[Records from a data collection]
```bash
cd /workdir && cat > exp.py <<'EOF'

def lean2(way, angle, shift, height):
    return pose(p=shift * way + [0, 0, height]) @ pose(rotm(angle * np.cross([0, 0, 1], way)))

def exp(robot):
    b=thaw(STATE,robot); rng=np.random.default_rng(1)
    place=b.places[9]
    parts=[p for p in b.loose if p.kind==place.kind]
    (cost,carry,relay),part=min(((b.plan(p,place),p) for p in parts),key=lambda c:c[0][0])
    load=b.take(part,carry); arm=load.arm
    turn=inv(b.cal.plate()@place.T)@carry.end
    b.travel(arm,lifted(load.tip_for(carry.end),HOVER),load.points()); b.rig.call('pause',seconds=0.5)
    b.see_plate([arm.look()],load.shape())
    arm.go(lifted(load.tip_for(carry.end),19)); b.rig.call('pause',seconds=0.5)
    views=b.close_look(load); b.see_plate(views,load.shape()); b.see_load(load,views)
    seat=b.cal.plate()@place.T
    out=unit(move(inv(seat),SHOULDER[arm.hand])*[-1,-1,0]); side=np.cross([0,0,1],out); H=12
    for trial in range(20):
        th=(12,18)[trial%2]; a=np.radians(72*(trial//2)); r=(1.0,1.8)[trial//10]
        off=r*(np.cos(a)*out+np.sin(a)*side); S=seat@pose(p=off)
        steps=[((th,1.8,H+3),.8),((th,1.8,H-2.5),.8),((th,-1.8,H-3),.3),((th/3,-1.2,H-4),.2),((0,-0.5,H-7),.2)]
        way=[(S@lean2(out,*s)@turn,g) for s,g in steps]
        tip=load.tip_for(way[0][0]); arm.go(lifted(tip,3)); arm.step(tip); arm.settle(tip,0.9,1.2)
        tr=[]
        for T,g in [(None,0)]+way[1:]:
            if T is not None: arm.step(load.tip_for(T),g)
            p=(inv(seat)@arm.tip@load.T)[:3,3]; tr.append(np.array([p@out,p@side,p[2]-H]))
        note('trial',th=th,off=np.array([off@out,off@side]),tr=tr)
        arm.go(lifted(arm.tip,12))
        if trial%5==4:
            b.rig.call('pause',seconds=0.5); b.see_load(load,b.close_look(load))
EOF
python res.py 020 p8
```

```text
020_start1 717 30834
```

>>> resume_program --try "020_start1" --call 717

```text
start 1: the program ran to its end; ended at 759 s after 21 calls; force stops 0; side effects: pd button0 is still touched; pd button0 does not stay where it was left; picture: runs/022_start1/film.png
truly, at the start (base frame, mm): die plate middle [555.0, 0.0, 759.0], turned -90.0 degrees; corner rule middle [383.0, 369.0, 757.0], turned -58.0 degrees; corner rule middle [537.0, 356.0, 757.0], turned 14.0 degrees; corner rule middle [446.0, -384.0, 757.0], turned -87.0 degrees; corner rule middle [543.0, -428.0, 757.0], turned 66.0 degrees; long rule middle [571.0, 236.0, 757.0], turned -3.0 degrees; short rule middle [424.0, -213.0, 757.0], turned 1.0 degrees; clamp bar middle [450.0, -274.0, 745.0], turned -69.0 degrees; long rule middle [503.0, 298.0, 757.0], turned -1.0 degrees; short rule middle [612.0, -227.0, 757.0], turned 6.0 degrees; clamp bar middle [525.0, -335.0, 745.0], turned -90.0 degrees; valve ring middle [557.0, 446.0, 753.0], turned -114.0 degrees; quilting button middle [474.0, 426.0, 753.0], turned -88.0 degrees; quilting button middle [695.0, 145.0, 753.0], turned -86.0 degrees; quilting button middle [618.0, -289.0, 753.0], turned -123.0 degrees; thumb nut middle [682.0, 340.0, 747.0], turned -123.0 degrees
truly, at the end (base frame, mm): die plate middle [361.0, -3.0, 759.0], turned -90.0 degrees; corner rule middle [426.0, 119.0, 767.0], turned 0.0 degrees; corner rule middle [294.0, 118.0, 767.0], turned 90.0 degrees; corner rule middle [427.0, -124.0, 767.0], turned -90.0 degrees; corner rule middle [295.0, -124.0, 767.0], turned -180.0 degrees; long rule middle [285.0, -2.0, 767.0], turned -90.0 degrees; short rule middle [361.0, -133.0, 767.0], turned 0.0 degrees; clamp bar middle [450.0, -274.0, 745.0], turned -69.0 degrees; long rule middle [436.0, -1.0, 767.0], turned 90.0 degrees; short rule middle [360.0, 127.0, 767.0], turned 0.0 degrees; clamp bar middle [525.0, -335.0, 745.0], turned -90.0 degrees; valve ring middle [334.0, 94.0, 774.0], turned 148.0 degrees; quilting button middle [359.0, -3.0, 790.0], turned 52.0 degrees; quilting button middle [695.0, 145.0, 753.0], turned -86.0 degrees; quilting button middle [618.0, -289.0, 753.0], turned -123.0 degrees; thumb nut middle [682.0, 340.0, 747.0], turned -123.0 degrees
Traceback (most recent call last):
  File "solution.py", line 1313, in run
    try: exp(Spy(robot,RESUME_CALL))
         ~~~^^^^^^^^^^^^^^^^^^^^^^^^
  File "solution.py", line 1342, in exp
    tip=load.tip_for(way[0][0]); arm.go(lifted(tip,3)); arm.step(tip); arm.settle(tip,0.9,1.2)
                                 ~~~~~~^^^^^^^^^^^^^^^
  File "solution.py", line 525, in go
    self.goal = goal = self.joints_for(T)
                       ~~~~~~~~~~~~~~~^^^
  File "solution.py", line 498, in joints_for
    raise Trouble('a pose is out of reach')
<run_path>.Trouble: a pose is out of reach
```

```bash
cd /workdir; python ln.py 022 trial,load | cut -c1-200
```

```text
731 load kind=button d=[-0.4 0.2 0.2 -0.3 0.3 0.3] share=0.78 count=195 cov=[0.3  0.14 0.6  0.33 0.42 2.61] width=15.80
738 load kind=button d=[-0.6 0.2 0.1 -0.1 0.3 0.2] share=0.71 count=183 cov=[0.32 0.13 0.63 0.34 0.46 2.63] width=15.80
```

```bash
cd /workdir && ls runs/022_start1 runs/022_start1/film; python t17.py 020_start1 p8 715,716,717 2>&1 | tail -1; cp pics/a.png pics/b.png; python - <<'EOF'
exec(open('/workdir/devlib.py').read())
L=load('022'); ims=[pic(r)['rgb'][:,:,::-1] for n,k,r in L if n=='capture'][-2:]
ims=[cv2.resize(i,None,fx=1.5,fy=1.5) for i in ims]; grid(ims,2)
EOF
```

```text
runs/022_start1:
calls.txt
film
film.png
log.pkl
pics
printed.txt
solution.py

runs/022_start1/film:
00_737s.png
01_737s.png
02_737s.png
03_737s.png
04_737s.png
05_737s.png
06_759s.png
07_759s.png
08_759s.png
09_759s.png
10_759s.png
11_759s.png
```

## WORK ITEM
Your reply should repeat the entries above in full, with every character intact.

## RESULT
```bash
cd /workdir && cat > exp.py <<'EOF'

def lean2(way, angle, shift, height):
    return pose(p=shift * way + [0, 0, height]) @ pose(rotm(angle * np.cross([0, 0, 1], way)))

def exp(robot):
    b=thaw(STATE,robot); rng=np.random.default_rng(1)
    place=b.places[9]
    parts=[p for p in b.loose if p.kind==place.kind]
    (cost,carry,relay),part=min(((b.plan(p,place),p) for p in parts),key=lambda c:c[0][0])
    load=b.take(part,carry); arm=load.arm
    turn=inv(b.cal.plate()@place.T)@carry.end
    b.travel(arm,lifted(load.tip_for(carry.end),HOVER),load.points()); b.rig.call('pause',seconds=0.5)
    b.see_plate([arm.look()],load.shape())
    arm.go(lifted(load.tip_for(carry.end),19)); b.rig.call('pause',seconds=0.5)
    views=b.close_look(load); b.see_plate(views,load.shape()); b.see_load(load,views)
    seat=b.cal.plate()@place.T
    out=unit(move(inv(seat),SHOULDER[arm.hand])*[-1,-1,0]); side=np.cross([0,0,1],out); H=12
    for trial in range(20):
        th=(12,18)[trial%2]; a=np.radians(72*(trial//2)); r=(1.0,1.8)[trial//10]
        off=r*(np.cos(a)*out+np.sin(a)*side); S=seat@pose(p=off)
        steps=[((th,1.8,H+3),.8),((th,1.8,H-2.5),.8),((th,-1.8,H-3),.3),((th/3,-1.2,H-4),.2),((0,-0.5,H-7),.2)]
        way=[(S@lean2(out,*s)@turn,g) for s,g in steps]
        tip=load.tip_for(way[0][0]); arm.go(lifted(tip,3)); arm.step(tip); arm.settle(tip,0.9,1.2)
        tr=[]
        for T,g in [(None,0)]+way[1:]:
            if T is not None: arm.step(load.tip_for(T),g)
            p=(inv(seat)@arm.tip@load.T)[:3,3]; tr.append(np.array([p@out,p@side,p[2]-H]))
        note('trial',th=th,off=np.array([off@out,off@side]),tr=tr)
        arm.go(lifted(arm.tip,12))
        if trial%5==4:
            b.rig.call('pause',seconds=0.5); b.see_load(load,b.close_look(load))
EOF
python res.py 020 p8
```

```text
020_start1 717 30834
```

>>> resume_program --try "020_start1" --call 717

```text
start 1: the program ran to its end; ended at 759 s after 21 calls; force stops 0; side effects: pd button0 is still touched; pd button0 does not stay where it was left; picture: runs/022_start1/film.png
truly, at the start (base frame, mm): die plate middle [555.0, 0.0, 759.0], turned -90.0 degrees; corner rule middle [383.0, 369.0, 757.0], turned -58.0 degrees; corner rule middle [537.0, 356.0, 757.0], turned 14.0 degrees; corner rule middle [446.0, -384.0, 757.0], turned -87.0 degrees; corner rule middle [543.0, -428.0, 757.0], turned 66.0 degrees; long rule middle [571.0, 236.0, 757.0], turned -3.0 degrees; short rule middle [424.0, -213.0, 757.0], turned 1.0 degrees; clamp bar middle [450.0, -274.0, 745.0], turned -69.0 degrees; long rule middle [503.0, 298.0, 757.0], turned -1.0 degrees; short rule middle [612.0, -227.0, 757.0], turned 6.0 degrees; clamp bar middle [525.0, -335.0, 745.0], turned -90.0 degrees; valve ring middle [557.0, 446.0, 753.0], turned -114.0 degrees; quilting button middle [474.0, 426.0, 753.0], turned -88.0 degrees; quilting button middle [695.0, 145.0, 753.0], turned -86.0 degrees; quilting button middle [618.0, -289.0, 753.0], turned -123.0 degrees; thumb nut middle [682.0, 340.0, 747.0], turned -123.0 degrees
truly, at the end (base frame, mm): die plate middle [361.0, -3.0, 759.0], turned -90.0 degrees; corner rule middle [426.0, 119.0, 767.0], turned 0.0 degrees; corner rule middle [294.0, 118.0, 767.0], turned 90.0 degrees; corner rule middle [427.0, -124.0, 767.0], turned -90.0 degrees; corner rule middle [295.0, -124.0, 767.0], turned -180.0 degrees; long rule middle [285.0, -2.0, 767.0], turned -90.0 degrees; short rule middle [361.0, -133.0, 767.0], turned 0.0 degrees; clamp bar middle [450.0, -274.0, 745.0], turned -69.0 degrees; long rule middle [436.0, -1.0, 767.0], turned 90.0 degrees; short rule middle [360.0, 127.0, 767.0], turned 0.0 degrees; clamp bar middle [525.0, -335.0, 745.0], turned -90.0 degrees; valve ring middle [334.0, 94.0, 774.0], turned 148.0 degrees; quilting button middle [359.0, -3.0, 790.0], turned 52.0 degrees; quilting button middle [695.0, 145.0, 753.0], turned -86.0 degrees; quilting button middle [618.0, -289.0, 753.0], turned -123.0 degrees; thumb nut middle [682.0, 340.0, 747.0], turned -123.0 degrees
Traceback (most recent call last):
  File "solution.py", line 1313, in run
    try: exp(Spy(robot,RESUME_CALL))
         ~~~^^^^^^^^^^^^^^^^^^^^^^^^
  File "solution.py", line 1342, in exp
    tip=load.tip_for(way[0][0]); arm.go(lifted(tip,3)); arm.step(tip); arm.settle(tip,0.9,1.2)
                                 ~~~~~~^^^^^^^^^^^^^^^
  File "solution.py", line 525, in go
    self.goal = goal = self.joints_for(T)
                       ~~~~~~~~~~~~~~~^^^
  File "solution.py", line 498, in joints_for
    raise Trouble('a pose is out of reach')
<run_path>.Trouble: a pose is out of reach
```

```bash
cd /workdir; python ln.py 022 trial,load | cut -c1-200
```

```text
731 load kind=button d=[-0.4 0.2 0.2 -0.3 0.3 0.3] share=0.78 count=195 cov=[0.3  0.14 0.6  0.33 0.42 2.61] width=15.80
738 load kind=button d=[-0.6 0.2 0.1 -0.1 0.3 0.2] share=0.71 count=183 cov=[0.32 0.13 0.63 0.34 0.46 2.63] width=15.80
```

```bash
cd /workdir && ls runs/022_start1 runs/022_start1/film; python t17.py 020_start1 p8 715,716,717 2>&1 | tail -1; cp pics/a.png pics/b.png; python - <<'EOF'
exec(open('/workdir/devlib.py').read())
L=load('022'); ims=[pic(r)['rgb'][:,:,::-1] for n,k,r in L if n=='capture'][-2:]
ims=[cv2.resize(i,None,fx=1.5,fy=1.5) for i in ims]; grid(ims,2)
EOF
```

```text
runs/022_start1:
calls.txt
film
film.png
log.pkl
pics
printed.txt
solution.py

runs/022_start1/film:
00_737s.png
01_737s.png
02_737s.png
03_737s.png
04_737s.png
05_737s.png
06_759s.png
07_759s.png
08_759s.png
09_759s.png
10_759s.png
11_759s.png
```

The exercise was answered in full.